After ditching unlimited data offerings five years ago, Verizon Wireless is once again offering customers an unlimited data, talk, and text plan, beginning Monday.

Currently the largest wireless carrier in the United States based on total subscribers, Verizon has lately seen competitors begin closing the gap, especially as AT&T, T-Mobile, and Sprint have begun to offer increasingly competitive unlimited programs.

Verizon’s new offering will begin at $80 per month for a single line, or on sliding scale for group plans: $70 each for two people, $54 each for three, or $45 per month apiece for a group plan of four smartphones and tablets. Plus taxes and fees, of course.

By comparison, just last week Sprint announced the addition of a new five-line unlimited plan for $90; although as CNET reports, the pricing on Sprint’s plan increases after the first year.

Roger Entner, a telecom analyst with Recon Analytics called Verizon’s latest move “inevitable,” reported USA Today. He had expected such a decision, he said, but it came “a bit earlier than expected. But only by months, not by years.”

While both T-Mobile and Sprint have previously included unlimited offers, those plans had drawn criticism from consumers over some of their policies. For example, T-Mobile’s unlimited plan downgraded all video streams to below high-definition levels unless their subscribers paid a $15 add-on fee.

T-Mobile also did not allow access to LTE speeds when using a wireless device as a hotspot. 

Verizon appears to have addressed both of those complaints specifically, promising 10GB of LTE for mobile hotspot usage and HD-resolution streaming.

However, T-Mobile continues to whittle away at AT&T and Verizon's dominance. According to mobile insight company OpenSignal, Verizon remains the leader in 4G service, but T-Mobile and Verizon "are again tied in network speeds ... but T-Mobile continues to chip away at Verizon's vaunted lead in 4G availability." OpenSignal's testing places T-Mobile less than two percentage points below Verizon in availability.

This rapidly closing gap was recently reflected in new customer numbers as well, as Verizon added just 591,000 wireless subscribers in the fourth quarter of last year, half as many as T-Mobile over the same period, according to Chicago Tribune.

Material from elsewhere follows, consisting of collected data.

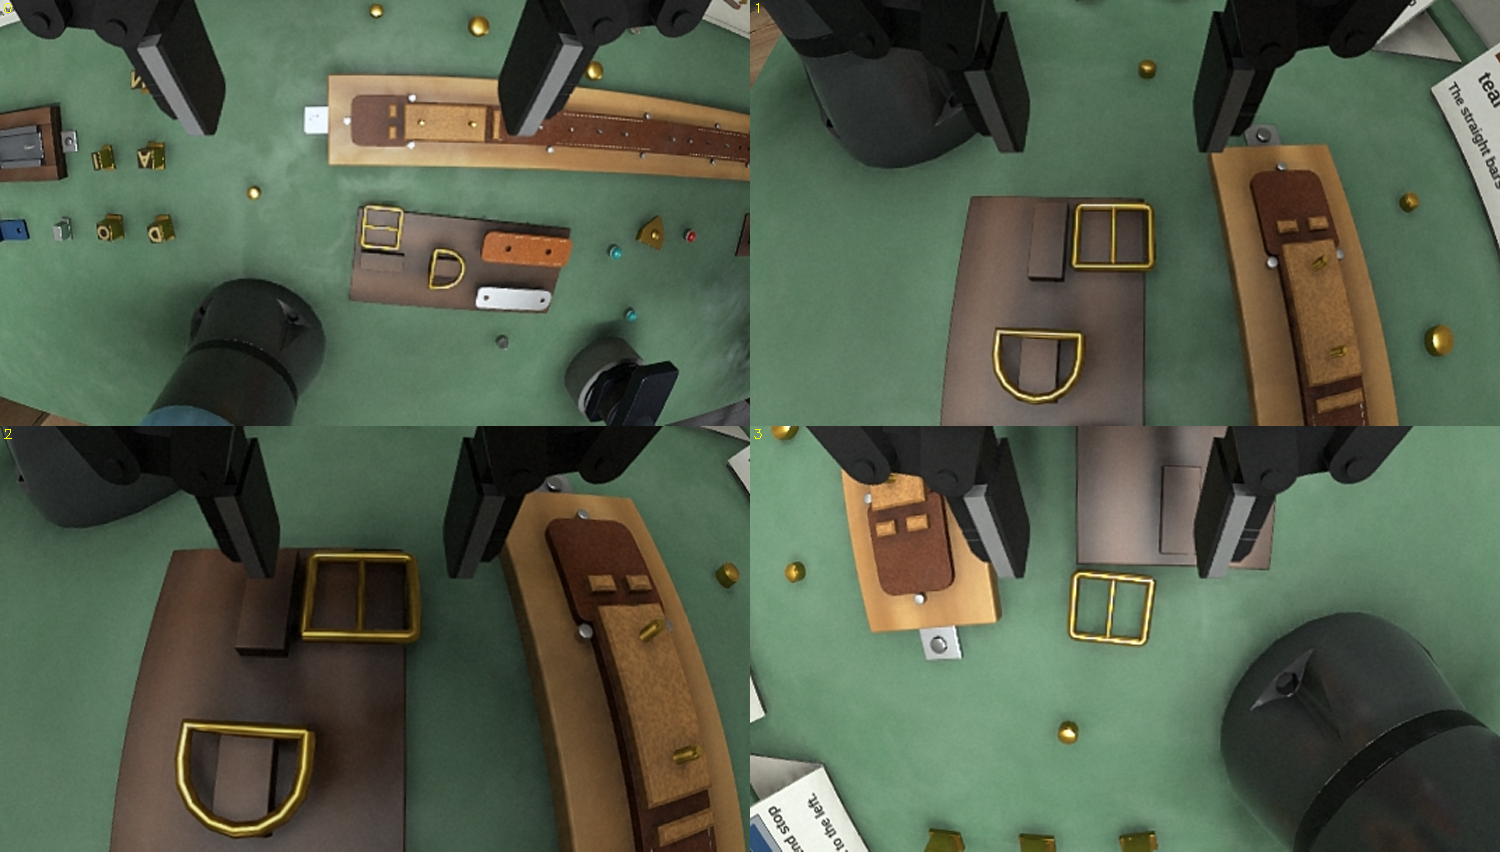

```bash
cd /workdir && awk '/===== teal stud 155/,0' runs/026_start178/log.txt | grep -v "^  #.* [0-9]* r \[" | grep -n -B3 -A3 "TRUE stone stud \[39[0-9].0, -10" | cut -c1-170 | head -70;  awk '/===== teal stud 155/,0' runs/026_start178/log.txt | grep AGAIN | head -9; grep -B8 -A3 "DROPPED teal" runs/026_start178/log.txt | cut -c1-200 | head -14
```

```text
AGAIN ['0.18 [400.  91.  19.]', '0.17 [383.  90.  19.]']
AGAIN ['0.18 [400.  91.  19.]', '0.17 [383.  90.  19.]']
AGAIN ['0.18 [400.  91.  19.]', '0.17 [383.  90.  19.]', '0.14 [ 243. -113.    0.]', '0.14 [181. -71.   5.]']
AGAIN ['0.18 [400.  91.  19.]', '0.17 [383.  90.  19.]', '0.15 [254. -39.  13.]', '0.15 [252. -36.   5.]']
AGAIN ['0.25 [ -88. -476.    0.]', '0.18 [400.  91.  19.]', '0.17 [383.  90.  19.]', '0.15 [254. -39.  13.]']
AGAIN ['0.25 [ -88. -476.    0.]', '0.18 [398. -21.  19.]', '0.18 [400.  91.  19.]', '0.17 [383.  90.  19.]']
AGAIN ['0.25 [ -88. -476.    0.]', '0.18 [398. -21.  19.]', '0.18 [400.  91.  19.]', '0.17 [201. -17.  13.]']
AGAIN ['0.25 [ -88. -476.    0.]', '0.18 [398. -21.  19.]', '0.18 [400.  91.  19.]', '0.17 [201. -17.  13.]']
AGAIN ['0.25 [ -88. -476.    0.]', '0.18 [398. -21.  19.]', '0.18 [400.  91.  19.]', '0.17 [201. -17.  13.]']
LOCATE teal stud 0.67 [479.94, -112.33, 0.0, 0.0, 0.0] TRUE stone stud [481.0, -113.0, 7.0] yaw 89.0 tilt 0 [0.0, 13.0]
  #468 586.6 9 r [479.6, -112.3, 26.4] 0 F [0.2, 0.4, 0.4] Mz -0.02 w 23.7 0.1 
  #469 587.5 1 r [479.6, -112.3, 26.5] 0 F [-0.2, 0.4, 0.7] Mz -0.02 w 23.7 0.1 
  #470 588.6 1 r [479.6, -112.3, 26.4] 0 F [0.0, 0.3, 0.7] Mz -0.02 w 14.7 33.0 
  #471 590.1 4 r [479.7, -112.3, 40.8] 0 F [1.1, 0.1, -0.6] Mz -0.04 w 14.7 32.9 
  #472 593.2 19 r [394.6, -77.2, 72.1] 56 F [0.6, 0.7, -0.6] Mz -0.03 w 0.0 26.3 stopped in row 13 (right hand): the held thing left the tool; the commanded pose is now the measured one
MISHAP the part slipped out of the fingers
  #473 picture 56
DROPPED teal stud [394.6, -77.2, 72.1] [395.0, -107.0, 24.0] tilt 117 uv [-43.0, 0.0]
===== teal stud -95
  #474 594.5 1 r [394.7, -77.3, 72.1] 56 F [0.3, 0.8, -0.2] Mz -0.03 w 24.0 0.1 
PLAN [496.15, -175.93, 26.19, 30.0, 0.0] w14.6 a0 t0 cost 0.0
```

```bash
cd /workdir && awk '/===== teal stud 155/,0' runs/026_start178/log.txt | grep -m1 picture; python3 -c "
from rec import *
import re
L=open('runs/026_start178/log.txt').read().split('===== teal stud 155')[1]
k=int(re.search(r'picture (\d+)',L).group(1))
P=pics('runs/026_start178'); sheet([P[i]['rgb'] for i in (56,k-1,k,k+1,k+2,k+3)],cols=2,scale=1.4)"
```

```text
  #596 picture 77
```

However Jennifer Fritzsche, an analyst at Wells Fargo Securities, told the Chicago Tribune that Verizon's recent strategy "offers a 'fightback' moment for the company." She continued, "with this move – [Verizon] is very much back in the conversation." 

It remains to be seen whether AT&T will follow suit. At present, AT&T offers only one unlimited plan, which begins at $100 per month and is only available to new customers whose subscription comes bundled with their DirecTV or U-Verse home television services. Otherwise, existing customers who have been grandfathered into their unlimited plan continue to have the same access for $100 per month without the other bundled services.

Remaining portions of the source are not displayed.